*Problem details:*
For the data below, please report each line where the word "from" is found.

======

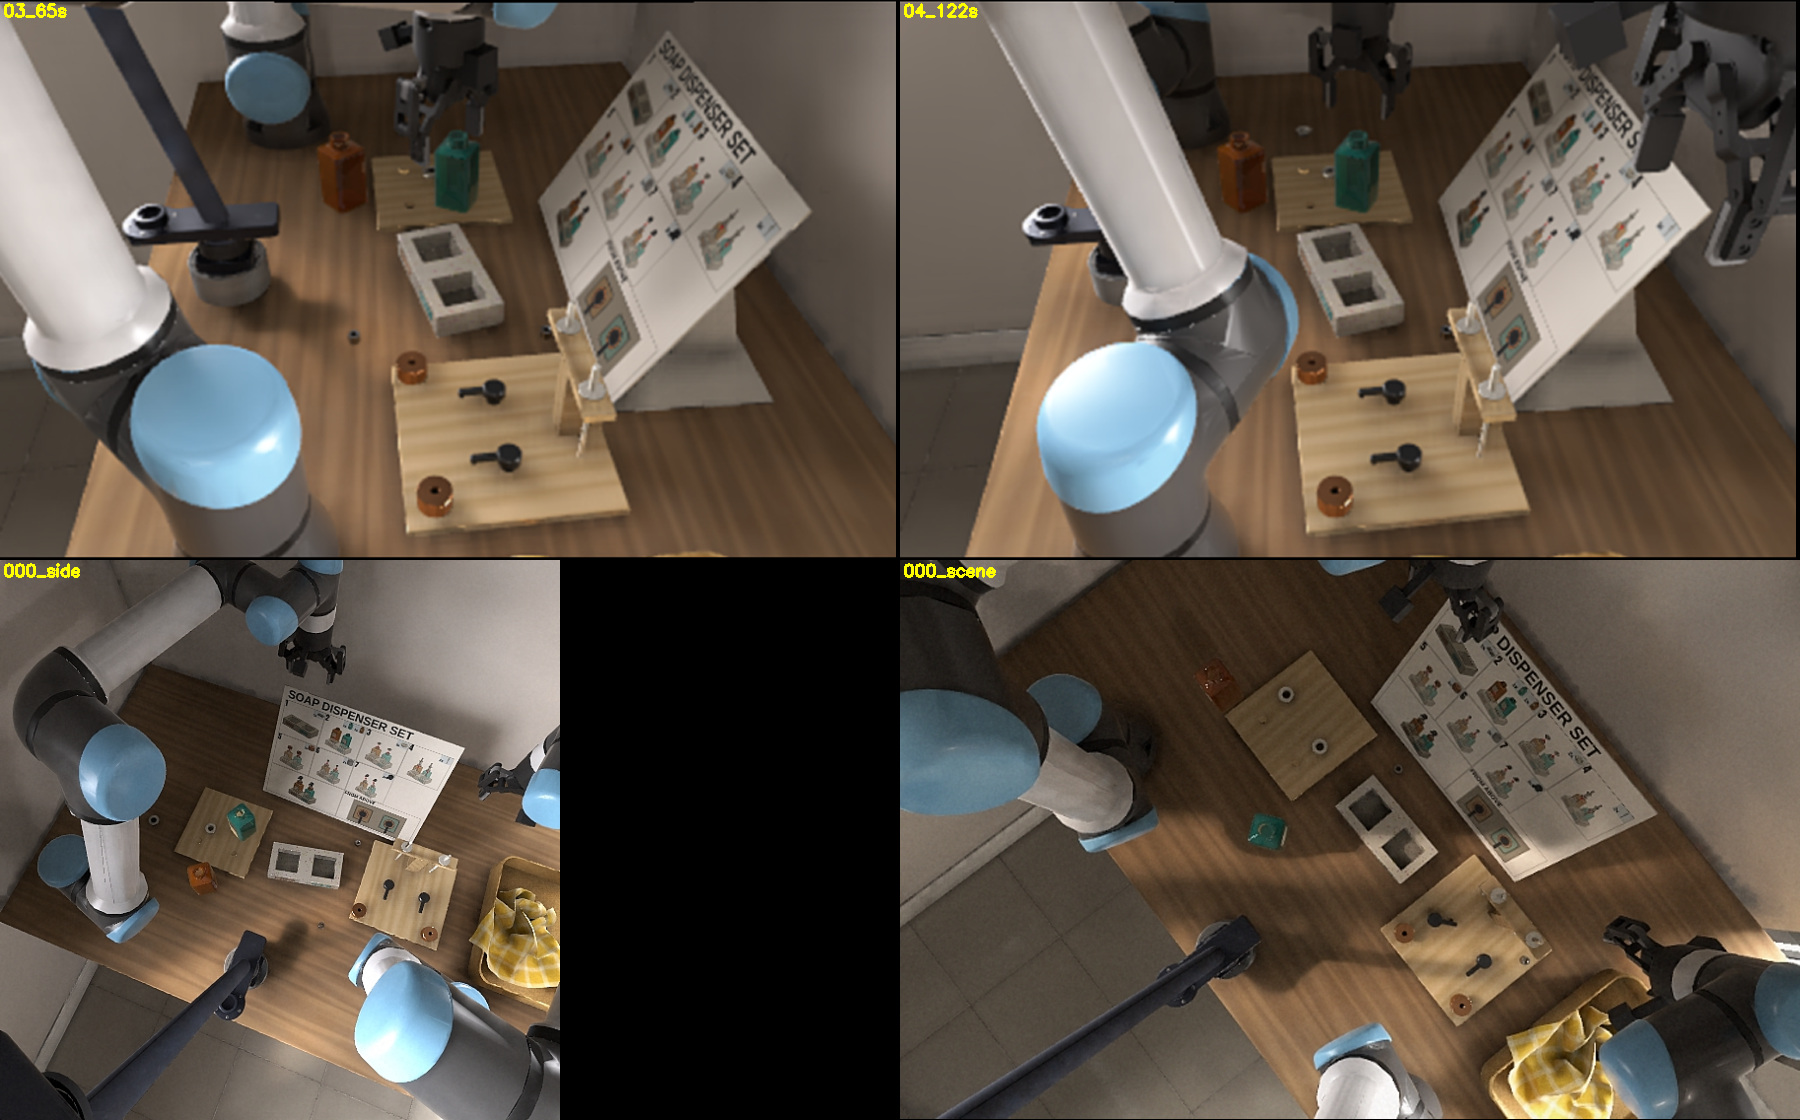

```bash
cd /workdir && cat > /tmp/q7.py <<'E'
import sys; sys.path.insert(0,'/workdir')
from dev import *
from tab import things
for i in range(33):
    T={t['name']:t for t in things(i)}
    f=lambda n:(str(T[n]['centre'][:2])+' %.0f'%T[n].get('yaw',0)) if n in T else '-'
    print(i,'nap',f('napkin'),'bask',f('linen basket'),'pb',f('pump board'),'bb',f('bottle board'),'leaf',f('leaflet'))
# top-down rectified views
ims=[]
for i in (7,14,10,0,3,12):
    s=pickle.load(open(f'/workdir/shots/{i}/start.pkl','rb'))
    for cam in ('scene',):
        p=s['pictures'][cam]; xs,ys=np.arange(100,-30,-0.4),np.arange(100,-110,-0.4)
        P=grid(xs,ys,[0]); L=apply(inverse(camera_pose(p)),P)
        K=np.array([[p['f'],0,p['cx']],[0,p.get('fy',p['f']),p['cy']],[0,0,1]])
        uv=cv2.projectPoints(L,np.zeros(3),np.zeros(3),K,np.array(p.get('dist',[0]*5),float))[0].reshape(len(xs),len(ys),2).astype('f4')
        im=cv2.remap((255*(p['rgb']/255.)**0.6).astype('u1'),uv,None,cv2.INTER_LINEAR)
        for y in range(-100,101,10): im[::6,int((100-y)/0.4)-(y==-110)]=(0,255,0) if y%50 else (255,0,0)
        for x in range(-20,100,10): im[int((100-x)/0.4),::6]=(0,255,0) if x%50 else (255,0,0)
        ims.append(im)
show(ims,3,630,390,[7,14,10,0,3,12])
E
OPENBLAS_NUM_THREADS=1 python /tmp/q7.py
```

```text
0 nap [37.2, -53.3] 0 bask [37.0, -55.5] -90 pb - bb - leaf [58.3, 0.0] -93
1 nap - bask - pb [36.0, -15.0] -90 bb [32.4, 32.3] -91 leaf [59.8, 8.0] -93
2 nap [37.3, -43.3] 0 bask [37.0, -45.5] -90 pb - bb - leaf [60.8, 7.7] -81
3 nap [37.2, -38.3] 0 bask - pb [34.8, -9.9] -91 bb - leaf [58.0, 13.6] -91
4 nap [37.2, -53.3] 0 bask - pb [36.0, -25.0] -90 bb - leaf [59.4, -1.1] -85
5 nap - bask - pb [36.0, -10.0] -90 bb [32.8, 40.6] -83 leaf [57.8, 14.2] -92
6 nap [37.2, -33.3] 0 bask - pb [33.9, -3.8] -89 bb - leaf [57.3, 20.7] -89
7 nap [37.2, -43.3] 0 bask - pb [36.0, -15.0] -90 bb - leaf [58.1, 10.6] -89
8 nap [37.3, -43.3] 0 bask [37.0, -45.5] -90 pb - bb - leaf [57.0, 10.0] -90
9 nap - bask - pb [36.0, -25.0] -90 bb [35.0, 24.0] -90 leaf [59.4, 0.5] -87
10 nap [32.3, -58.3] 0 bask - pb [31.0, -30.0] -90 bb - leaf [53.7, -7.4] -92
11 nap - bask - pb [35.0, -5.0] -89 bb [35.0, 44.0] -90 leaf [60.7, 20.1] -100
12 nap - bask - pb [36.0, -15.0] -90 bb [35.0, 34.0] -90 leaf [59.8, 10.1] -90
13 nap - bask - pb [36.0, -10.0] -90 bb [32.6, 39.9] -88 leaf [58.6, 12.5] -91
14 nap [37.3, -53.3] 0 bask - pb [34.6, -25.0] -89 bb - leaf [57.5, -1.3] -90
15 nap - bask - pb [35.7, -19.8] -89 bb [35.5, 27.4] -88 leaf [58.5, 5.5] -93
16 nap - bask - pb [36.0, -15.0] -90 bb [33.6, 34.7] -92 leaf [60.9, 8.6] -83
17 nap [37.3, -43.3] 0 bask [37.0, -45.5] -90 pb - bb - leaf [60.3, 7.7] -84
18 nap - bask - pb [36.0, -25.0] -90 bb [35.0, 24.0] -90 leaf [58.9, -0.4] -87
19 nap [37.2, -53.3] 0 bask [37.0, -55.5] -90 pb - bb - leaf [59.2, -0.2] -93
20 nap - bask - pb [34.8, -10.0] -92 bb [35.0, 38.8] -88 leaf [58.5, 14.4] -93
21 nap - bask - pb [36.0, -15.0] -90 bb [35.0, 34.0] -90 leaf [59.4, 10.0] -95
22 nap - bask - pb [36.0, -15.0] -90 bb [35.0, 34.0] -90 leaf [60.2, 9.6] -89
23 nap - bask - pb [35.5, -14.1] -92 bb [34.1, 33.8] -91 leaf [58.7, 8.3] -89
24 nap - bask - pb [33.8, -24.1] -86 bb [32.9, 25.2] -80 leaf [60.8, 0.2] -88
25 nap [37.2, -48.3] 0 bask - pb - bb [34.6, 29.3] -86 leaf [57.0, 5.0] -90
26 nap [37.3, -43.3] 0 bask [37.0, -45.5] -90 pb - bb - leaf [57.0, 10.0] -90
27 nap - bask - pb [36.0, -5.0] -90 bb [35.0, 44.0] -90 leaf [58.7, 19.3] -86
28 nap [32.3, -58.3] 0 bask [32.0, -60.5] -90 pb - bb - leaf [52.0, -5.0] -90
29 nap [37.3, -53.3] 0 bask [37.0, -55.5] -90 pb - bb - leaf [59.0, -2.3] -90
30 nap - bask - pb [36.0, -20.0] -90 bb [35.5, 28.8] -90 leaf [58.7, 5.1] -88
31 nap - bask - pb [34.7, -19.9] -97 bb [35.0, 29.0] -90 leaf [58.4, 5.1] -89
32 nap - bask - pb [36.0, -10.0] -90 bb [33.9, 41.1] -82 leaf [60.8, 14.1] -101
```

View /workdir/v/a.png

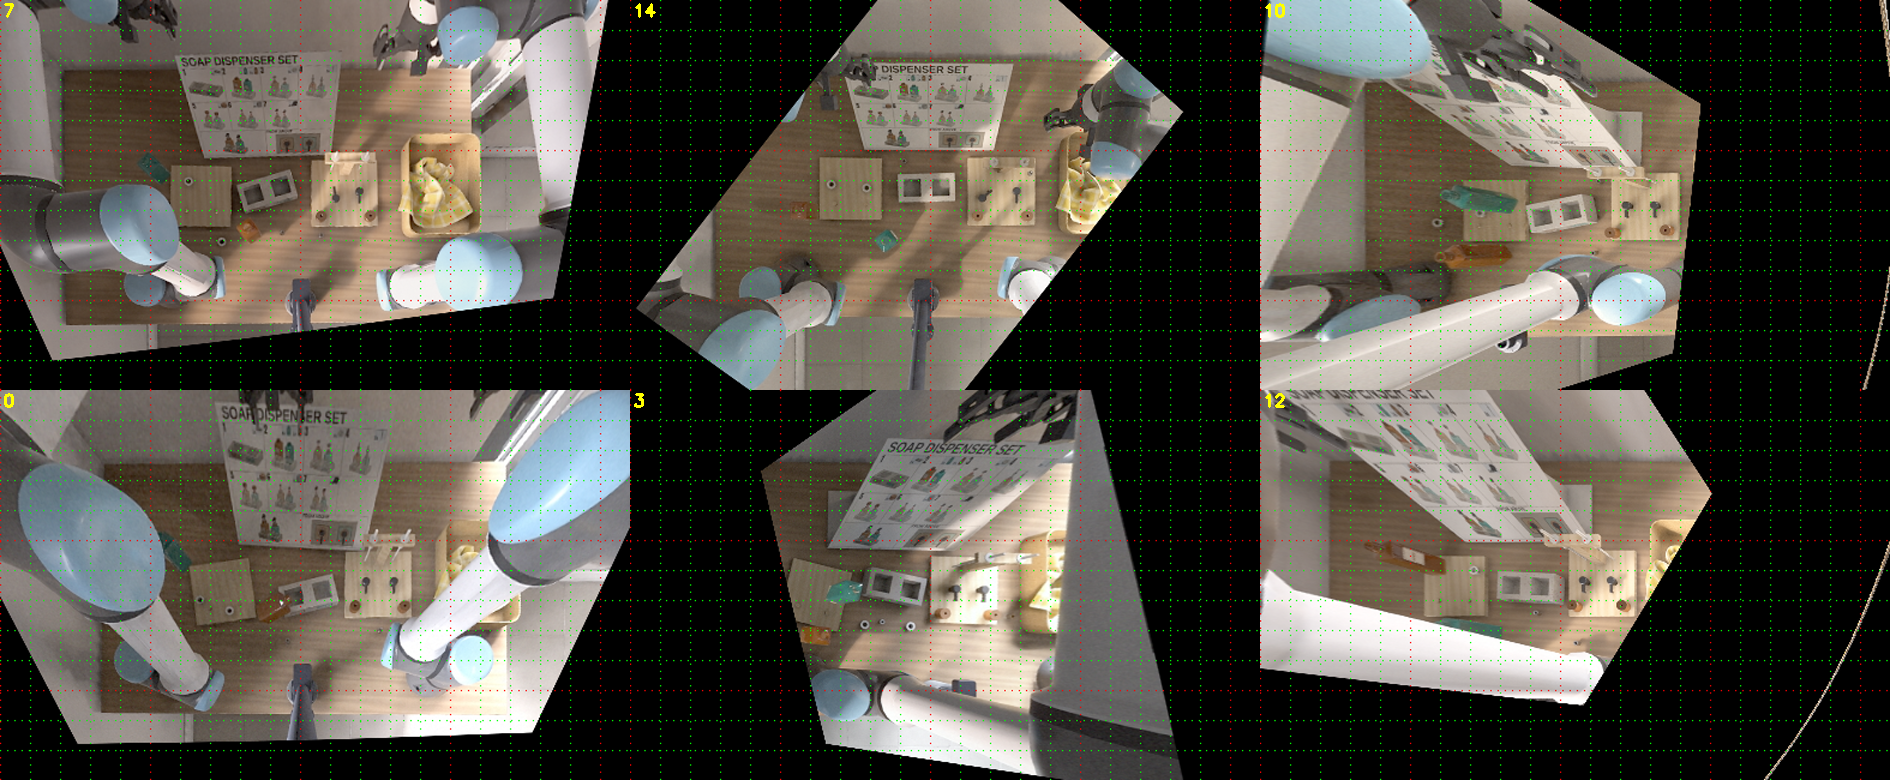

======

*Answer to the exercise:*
from dev import *
from tab import things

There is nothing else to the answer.